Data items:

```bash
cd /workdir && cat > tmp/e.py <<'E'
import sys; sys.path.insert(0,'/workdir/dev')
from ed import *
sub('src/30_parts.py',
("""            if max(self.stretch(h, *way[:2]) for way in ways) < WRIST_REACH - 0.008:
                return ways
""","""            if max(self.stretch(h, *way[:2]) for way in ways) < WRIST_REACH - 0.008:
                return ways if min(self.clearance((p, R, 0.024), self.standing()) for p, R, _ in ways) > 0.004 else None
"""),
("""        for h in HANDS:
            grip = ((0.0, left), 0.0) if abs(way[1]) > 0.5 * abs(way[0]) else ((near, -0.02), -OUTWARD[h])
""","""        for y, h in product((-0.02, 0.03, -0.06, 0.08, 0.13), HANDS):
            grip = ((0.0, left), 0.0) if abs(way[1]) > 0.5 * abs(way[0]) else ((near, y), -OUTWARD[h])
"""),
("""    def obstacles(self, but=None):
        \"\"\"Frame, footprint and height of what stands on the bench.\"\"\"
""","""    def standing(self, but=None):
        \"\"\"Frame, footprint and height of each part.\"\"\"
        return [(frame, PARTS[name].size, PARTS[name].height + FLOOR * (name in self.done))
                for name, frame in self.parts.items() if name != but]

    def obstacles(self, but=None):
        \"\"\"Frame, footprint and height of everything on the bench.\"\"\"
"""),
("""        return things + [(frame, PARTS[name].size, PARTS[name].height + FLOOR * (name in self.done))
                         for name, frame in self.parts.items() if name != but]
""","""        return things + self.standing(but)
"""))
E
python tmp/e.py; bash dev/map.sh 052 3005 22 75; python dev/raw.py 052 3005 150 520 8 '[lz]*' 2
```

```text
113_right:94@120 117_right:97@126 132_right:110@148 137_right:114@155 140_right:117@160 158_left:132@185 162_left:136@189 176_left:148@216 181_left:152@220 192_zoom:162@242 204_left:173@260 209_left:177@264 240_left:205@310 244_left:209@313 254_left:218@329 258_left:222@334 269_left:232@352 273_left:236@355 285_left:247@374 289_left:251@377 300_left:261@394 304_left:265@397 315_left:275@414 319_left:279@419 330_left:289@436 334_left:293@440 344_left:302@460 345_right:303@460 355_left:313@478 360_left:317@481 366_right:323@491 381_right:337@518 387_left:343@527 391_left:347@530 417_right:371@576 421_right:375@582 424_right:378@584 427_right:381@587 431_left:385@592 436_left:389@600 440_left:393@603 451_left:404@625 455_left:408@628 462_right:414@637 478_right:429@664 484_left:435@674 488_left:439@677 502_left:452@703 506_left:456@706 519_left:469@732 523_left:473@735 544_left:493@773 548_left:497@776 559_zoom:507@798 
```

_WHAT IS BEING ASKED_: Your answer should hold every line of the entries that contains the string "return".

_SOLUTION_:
                return ways
                return ways if min(self.clearance((p, R, 0.024), self.standing()) for p, R, _ in ways) > 0.004 else None
        return [(frame, PARTS[name].size, PARTS[name].height + FLOOR * (name in self.done))
("""        return things + [(frame, PARTS[name].size, PARTS[name].height + FLOOR * (name in self.done))
""","""        return things + self.standing(but)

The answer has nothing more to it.